冬になると、「トイレが近くなる」、「尿意をもよおしやすい」。
そんな感覚を持つ人は多いと思います。スポーツ選手も同じです。
冬は汗をかきにくい季節です。だからこそ、
「水分は足りている」と感じやすい。
しかし実際は、冬こそ脱水が起きやすい。
そして冬の脱水は、冷え・硬さ・パフォーマンス低下へと静かにつながっていきます。
今回は、冬の「尿」をヒントにしながら、スポーツ選手の冬の水分管理(自己管理)を整理します。
冬に尿意が増える理由|寒冷利尿(かんれいりにょう)
冬に尿意が増える理由のひとつに、寒冷利尿という生理反応があります。
寒い環境では、身体は熱を逃がさないために血管を収縮させます。
その結果、血液が体幹側へ寄りやすくなり(中心循環が増えやすい)、
腎臓が「水分が多い」と判断し、尿が増えやすくなります。
つまり冬は、汗は少ないのに、尿は増えることがある。
これが「不思議」の正体です。
冬は汗をかかないのに脱水になりやすい
冬の脱水が厄介なのは、自覚が少ないことです。
夏ほど喉が渇かず、汗も目立たないのに、寒冷利尿で水分が減りやすい。
さらに体育館や暖房環境は乾燥しやすく、呼吸などからも水分は失われます。
だから冬は、「汗をかいていないのに、勝手に水分が減る季節」になりやすいのです。
冬の水分不足が選手に与える影響|冷え・硬さ・集中力
1)末端が冷えやすくなる
水分不足が進むと、循環は落ちやすくなります。
その結果、手足が冷え、「動かない」「反応が鈍い」が起きやすくなります。
2)筋肉が硬くなりやすい
冬場の“硬さ”は、単なるストレッチ不足ではなく、循環低下 → 筋温低下 → 神経伝達の鈍さで起きていることがあります。

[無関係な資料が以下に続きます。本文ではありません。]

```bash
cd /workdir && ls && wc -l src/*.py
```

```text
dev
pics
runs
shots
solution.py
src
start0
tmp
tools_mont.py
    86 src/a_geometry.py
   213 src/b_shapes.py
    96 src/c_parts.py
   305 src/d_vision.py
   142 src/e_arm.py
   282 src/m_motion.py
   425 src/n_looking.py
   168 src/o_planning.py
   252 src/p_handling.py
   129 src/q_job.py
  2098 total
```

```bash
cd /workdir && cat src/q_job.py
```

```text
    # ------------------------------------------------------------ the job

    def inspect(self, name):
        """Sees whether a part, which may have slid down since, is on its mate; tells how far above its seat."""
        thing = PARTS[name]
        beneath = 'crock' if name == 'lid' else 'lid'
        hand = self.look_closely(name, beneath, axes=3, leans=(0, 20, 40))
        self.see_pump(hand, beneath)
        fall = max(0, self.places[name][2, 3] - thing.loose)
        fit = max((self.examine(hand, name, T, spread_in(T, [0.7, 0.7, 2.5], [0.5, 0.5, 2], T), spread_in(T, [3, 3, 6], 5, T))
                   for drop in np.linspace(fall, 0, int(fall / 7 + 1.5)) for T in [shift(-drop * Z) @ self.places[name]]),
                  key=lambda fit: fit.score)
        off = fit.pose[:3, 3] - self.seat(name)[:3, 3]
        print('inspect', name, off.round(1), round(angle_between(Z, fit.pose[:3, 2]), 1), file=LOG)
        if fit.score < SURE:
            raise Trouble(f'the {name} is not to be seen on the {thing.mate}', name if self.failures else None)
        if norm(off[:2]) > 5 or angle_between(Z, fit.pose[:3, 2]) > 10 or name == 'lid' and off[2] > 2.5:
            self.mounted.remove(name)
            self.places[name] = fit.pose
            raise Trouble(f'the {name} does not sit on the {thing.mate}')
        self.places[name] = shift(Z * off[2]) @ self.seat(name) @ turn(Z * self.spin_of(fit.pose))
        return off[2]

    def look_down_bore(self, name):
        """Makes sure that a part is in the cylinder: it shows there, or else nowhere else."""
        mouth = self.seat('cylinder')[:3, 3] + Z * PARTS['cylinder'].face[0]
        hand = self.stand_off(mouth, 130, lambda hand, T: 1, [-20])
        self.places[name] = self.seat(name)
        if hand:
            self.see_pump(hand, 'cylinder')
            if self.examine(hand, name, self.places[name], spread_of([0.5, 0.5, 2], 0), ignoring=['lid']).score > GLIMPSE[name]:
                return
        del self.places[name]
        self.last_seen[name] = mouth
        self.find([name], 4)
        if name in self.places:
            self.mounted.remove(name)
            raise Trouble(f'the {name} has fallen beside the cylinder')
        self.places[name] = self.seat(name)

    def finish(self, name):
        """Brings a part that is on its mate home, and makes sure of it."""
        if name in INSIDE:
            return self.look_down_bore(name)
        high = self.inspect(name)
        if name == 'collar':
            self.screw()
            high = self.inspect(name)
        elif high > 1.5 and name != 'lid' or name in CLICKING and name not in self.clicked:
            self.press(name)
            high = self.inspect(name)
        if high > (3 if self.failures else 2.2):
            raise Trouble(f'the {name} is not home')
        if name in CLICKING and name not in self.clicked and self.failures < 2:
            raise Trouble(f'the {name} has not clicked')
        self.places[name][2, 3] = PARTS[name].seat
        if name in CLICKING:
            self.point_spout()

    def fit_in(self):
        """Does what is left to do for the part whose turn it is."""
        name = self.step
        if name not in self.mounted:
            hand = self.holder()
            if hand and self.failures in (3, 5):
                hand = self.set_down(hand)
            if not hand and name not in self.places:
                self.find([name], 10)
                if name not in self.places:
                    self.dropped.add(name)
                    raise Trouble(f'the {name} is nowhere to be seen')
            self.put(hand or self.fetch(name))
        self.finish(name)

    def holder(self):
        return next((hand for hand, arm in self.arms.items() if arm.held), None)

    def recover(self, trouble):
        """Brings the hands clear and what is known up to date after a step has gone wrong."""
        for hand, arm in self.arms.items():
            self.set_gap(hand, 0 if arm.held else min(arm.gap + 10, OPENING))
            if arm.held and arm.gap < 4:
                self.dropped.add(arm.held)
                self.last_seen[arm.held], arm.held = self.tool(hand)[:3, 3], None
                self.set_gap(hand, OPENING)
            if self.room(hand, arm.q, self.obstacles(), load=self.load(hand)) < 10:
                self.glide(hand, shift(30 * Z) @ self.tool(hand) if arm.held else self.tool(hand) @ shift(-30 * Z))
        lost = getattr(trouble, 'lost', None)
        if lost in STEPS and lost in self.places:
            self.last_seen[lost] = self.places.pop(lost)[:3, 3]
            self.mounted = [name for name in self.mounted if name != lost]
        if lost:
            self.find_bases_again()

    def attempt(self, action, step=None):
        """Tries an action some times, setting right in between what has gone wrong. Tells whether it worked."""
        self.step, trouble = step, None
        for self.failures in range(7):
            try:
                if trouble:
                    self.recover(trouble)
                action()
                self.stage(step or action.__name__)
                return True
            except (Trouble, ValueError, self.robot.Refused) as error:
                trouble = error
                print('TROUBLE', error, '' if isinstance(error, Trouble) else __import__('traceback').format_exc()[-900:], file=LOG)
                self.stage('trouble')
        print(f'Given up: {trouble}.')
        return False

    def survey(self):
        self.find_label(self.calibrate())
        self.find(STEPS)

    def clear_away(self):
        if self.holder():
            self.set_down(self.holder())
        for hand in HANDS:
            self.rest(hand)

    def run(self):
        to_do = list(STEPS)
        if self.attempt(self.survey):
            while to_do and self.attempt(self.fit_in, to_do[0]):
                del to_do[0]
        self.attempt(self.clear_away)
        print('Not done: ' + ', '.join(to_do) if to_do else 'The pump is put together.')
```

HARDに感じる日の背景に、水分が隠れていることがある、という視点です。
3)集中が落ちる・判断が遅れる
脱水は集中力にも影響します。反応・判断が遅れれば、プレーの質が落ち、ミスも増えやすい。
これは競技力に直結します。
選手が冬にやるべき水分自己管理|ポイントは「量より質」
「1日何リットル飲めばいい?」は、体格・練習量・汗・移動・乾燥などで変わります。
だから冬は、数字より“観察して調整する力”が重要です。
冬の水分管理チェック|尿は最高のサイン
自己管理のヒントとして、尿はとても分かりやすいサインです。
- 薄い黄色〜麦茶:良い状態の目安
- 透明に近い:飲みすぎ/冷えで利尿が強い可能性
- 濃い黄色:水分不足傾向
冬に「トイレが近い」と感じたら、“出ているからOK”ではなく、
“出ているなら、補って循環を落とさない”という考え方が大切です。
冬の水分補給|おすすめの実践ルール
① こまめに少量ずつ
一気に飲むより、一口〜数口をこまめに。
これが最も現実的で、身体に入りやすい方法です。
② 練習「前・中・後」をセットにする
BEFORE:入れる
DURING:維持する
AFTER:戻す
③ 迷ったら温かい飲み物
冷えやすい選手は、冷たい水が負担になることがあります。
冬は常温・白湯・温かいお茶なども選択肢です。
冬の脱水と冷えは「腰痛・膝痛・足首痛」の土台にもなる
冬の脱水や冷えは、単に「コンディションが悪い」で終わりません。
循環が落ち、筋温が下がり、神経伝達が鈍ると、身体は無意識に動きを硬くし、関節や筋へ余計なストレスがかかりやすくなります。
結果として、腰痛、膝痛、足首痛といった
慢性的な痛みや違和感の土台が作られてしまうことがあります。
もちろん痛みの原因は一つではありませんが、冬場は特に
「構造」だけでなく「循環と水分」から整える視点が重要になります。
※この話は、腰・膝・足首それぞれで改めて整理します。
まとめ|冬のコンディショニングは「循環づくり」
冬は汗をかきにくい。けれど、寒冷利尿で尿が増え、水分が減りやすい。
そして水分不足は、冷え・硬さ・集中力低下につながり、
痛みや怪我の土台にもなります。
冬の自己管理で大切なのは、「頑張って飲む」ことよりも、
尿をヒントに循環を落とさない水分補給を習慣化すること。
冬のコンディショニングは、身体づくりより前に、循環づくりから始まります。